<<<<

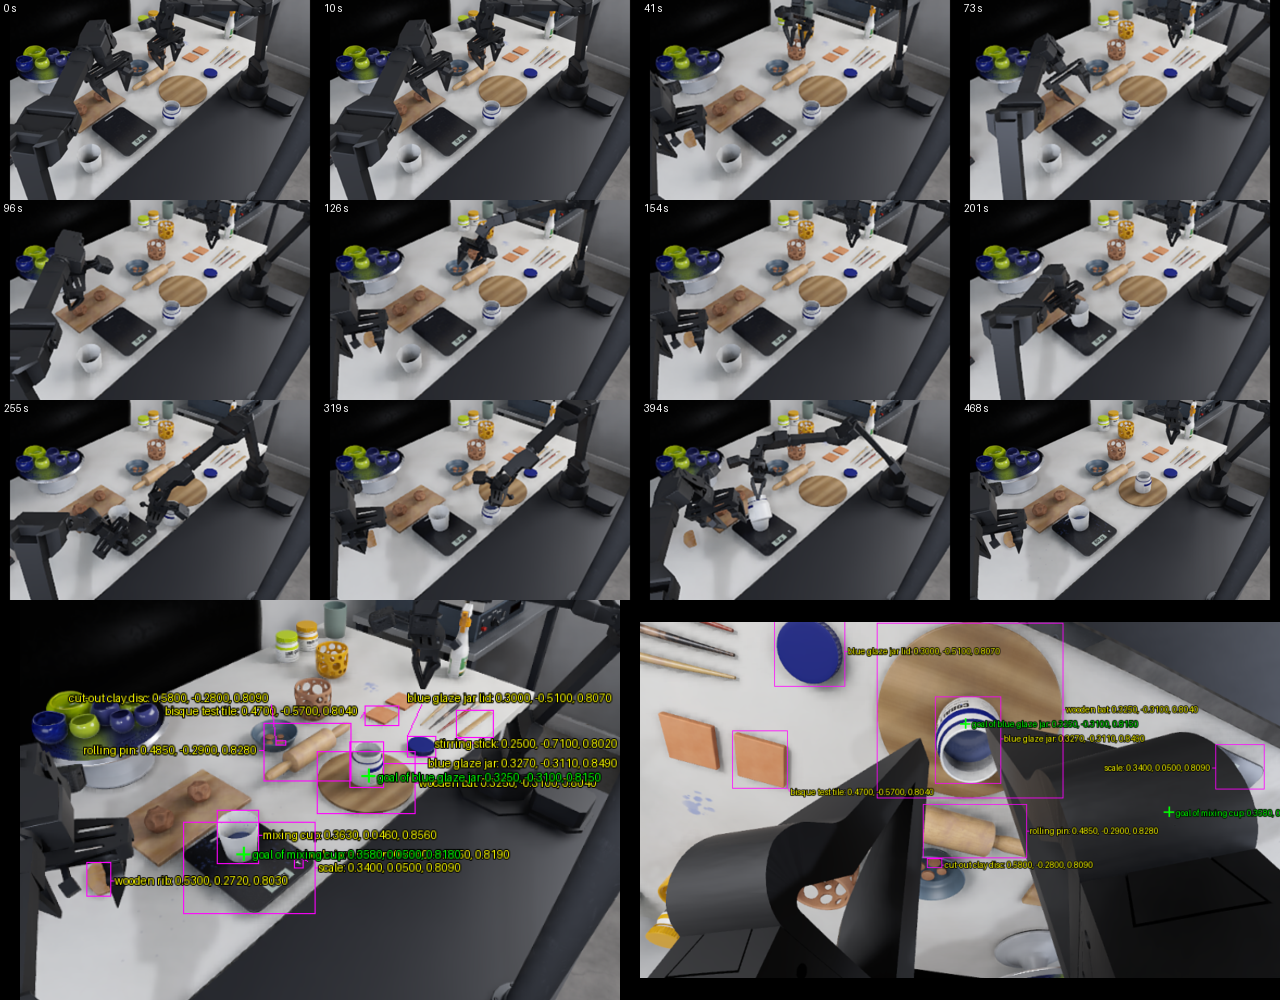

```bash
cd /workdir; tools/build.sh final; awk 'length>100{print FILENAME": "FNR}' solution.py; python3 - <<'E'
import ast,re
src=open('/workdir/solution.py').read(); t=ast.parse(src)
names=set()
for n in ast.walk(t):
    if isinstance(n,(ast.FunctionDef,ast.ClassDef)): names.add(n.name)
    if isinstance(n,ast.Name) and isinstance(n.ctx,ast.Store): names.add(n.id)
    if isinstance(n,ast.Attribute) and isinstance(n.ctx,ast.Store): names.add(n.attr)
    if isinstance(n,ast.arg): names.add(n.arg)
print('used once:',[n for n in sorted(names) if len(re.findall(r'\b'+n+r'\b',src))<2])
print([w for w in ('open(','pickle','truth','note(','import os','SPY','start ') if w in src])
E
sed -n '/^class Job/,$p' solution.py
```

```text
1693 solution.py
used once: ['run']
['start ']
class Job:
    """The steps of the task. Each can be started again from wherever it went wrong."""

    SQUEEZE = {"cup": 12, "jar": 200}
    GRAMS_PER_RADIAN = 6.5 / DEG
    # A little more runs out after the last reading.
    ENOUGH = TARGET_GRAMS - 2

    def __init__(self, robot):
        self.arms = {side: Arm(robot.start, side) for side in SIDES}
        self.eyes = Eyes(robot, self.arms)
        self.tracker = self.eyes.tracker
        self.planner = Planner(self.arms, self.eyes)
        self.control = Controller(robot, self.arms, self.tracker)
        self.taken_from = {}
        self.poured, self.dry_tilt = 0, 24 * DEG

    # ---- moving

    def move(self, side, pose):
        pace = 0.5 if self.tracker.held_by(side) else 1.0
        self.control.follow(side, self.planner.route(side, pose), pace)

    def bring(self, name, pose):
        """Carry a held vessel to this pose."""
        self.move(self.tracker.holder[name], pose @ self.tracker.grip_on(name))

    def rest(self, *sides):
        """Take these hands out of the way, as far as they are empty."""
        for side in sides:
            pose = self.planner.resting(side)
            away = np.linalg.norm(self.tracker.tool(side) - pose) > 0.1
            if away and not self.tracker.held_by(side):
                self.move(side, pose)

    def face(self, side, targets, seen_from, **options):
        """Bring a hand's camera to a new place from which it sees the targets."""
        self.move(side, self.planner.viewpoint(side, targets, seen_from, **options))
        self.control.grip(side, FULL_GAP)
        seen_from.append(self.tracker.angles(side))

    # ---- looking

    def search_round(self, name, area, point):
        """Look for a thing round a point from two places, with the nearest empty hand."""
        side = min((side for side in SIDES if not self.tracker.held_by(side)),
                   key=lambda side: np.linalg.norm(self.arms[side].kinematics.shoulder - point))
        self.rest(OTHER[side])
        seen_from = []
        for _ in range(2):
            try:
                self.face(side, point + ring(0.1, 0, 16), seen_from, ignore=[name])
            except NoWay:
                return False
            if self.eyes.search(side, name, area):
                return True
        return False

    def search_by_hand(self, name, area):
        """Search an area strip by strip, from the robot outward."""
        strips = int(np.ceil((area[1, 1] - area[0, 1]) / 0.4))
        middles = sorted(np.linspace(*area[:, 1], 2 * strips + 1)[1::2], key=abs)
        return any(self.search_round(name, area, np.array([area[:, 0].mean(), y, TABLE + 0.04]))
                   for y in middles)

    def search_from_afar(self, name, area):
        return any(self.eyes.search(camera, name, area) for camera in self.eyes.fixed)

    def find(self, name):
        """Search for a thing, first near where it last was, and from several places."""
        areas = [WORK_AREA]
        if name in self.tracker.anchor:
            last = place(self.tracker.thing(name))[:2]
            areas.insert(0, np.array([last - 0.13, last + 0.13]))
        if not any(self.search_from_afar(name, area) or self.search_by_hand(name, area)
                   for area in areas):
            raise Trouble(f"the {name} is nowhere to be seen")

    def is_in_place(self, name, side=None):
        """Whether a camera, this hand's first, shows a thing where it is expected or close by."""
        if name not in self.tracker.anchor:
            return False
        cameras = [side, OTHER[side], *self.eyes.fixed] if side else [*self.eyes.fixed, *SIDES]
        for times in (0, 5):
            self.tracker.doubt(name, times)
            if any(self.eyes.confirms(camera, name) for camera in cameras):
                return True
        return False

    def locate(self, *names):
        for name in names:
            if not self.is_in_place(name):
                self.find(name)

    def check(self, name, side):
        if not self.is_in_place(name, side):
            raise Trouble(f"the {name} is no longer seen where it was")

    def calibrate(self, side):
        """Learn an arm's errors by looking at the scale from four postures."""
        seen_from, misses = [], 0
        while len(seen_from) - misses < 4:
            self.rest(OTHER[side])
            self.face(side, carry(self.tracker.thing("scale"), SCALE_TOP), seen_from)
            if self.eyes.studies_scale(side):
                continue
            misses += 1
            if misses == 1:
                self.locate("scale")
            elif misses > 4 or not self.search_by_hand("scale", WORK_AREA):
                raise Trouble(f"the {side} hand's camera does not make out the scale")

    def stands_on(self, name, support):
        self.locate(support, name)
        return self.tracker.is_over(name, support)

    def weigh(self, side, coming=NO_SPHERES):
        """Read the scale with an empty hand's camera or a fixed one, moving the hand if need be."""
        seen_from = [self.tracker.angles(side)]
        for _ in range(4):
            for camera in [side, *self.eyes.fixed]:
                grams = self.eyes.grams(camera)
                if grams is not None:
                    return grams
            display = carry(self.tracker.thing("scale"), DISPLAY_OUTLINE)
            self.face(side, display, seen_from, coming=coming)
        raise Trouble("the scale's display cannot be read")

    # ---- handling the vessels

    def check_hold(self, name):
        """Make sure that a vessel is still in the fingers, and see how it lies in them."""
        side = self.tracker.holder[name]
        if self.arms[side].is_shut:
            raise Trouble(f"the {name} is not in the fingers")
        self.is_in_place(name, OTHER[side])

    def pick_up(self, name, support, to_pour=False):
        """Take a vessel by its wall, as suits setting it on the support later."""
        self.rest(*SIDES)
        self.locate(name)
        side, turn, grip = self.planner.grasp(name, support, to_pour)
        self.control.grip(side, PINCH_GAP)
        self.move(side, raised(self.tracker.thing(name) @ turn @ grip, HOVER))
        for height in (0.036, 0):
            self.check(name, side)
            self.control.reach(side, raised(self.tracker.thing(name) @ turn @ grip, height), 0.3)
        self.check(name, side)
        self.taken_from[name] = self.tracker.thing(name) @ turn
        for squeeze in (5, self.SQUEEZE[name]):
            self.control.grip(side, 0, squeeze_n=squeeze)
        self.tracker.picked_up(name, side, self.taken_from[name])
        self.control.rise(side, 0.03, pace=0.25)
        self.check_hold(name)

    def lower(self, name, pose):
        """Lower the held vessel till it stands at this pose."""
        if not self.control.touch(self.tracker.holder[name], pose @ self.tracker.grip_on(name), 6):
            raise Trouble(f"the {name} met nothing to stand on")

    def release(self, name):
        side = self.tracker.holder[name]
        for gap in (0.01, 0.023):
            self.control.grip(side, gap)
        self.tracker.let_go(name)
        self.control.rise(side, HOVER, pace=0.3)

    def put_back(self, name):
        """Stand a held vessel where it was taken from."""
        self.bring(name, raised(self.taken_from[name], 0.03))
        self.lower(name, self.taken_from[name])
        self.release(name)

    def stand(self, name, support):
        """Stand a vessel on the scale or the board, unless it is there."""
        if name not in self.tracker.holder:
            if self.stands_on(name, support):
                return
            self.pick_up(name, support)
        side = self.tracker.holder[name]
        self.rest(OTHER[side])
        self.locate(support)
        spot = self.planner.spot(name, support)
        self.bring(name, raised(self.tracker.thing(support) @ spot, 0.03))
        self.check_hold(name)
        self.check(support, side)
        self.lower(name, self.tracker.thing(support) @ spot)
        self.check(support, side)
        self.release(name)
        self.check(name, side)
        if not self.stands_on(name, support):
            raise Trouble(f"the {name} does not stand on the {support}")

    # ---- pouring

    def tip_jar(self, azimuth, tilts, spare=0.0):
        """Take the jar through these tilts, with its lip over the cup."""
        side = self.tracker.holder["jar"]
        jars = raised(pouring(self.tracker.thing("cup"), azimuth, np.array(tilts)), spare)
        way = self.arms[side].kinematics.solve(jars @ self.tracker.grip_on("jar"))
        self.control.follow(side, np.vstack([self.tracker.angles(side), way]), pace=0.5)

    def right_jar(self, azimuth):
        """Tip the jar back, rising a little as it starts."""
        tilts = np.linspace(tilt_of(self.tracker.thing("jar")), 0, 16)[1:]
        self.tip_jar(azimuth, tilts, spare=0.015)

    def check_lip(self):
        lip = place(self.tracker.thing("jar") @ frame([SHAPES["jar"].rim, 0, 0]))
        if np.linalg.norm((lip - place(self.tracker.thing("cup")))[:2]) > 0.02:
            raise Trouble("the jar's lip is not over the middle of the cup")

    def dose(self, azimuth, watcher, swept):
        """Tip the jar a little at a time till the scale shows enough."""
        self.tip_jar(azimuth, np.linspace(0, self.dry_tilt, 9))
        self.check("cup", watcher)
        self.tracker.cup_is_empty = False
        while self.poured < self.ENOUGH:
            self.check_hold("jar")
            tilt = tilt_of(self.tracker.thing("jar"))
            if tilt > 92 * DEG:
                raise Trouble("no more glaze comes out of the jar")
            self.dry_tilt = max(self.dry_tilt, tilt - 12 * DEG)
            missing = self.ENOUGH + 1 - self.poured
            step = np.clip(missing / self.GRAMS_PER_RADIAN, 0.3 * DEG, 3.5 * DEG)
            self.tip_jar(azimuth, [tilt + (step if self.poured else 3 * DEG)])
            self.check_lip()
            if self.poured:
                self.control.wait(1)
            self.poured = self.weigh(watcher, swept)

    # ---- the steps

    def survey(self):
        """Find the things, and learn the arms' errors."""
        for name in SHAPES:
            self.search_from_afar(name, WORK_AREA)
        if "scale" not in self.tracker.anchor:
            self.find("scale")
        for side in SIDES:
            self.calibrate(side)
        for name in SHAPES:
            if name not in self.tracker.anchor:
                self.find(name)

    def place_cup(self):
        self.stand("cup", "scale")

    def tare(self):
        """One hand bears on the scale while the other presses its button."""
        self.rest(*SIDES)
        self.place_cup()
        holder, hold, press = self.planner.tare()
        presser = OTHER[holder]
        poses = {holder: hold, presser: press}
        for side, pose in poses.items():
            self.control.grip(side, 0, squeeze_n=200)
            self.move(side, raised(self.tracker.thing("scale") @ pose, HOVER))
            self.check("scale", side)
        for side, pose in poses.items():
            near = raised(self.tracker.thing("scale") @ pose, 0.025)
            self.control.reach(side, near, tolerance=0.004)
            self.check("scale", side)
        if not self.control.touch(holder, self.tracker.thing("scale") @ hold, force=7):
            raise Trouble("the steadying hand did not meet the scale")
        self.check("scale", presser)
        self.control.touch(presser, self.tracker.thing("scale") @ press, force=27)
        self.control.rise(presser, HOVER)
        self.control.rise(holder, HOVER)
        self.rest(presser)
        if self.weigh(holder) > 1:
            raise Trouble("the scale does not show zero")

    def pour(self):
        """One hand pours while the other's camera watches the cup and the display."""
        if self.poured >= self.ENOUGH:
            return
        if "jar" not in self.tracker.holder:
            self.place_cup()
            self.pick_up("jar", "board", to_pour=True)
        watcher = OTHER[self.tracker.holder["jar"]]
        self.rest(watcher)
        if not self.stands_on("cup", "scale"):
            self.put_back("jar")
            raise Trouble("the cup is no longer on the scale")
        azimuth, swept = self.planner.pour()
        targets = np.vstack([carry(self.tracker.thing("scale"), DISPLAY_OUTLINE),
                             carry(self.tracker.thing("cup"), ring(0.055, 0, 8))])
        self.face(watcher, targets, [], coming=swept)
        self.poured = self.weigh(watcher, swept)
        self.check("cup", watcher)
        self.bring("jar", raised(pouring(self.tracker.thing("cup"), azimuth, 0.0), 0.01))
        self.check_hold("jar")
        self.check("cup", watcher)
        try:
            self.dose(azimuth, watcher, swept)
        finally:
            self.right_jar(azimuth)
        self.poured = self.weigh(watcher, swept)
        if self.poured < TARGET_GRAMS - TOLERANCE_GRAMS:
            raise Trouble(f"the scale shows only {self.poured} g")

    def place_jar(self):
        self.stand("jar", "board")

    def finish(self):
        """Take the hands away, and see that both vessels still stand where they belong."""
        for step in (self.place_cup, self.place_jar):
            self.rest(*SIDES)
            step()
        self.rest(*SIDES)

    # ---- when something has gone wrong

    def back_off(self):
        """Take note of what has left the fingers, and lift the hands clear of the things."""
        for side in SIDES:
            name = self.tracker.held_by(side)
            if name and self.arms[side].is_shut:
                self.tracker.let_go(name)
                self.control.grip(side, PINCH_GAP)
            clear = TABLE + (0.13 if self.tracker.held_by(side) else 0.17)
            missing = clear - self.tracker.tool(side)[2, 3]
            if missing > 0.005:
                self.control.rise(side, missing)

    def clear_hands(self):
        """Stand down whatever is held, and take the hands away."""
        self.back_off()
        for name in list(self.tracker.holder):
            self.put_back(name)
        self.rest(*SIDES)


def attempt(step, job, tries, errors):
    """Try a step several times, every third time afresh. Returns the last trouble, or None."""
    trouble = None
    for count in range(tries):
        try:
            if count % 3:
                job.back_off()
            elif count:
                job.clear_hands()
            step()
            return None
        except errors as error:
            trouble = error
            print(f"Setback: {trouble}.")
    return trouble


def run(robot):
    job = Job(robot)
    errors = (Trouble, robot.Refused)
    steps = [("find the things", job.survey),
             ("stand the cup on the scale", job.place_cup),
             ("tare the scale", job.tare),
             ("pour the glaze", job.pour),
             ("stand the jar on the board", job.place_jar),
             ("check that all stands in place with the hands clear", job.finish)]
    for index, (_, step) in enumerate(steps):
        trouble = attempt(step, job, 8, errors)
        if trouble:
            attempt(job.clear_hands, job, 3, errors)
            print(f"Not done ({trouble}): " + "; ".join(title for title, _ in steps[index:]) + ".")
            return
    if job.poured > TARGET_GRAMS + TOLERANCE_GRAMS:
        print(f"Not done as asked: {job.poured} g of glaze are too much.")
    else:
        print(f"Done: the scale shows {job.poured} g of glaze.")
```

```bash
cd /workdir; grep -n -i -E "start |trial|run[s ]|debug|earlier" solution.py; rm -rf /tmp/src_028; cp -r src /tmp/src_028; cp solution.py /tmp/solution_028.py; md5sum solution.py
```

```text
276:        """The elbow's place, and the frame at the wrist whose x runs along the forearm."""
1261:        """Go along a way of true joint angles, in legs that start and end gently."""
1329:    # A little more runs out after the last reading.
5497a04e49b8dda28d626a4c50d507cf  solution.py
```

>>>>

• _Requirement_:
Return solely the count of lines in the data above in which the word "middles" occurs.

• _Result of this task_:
2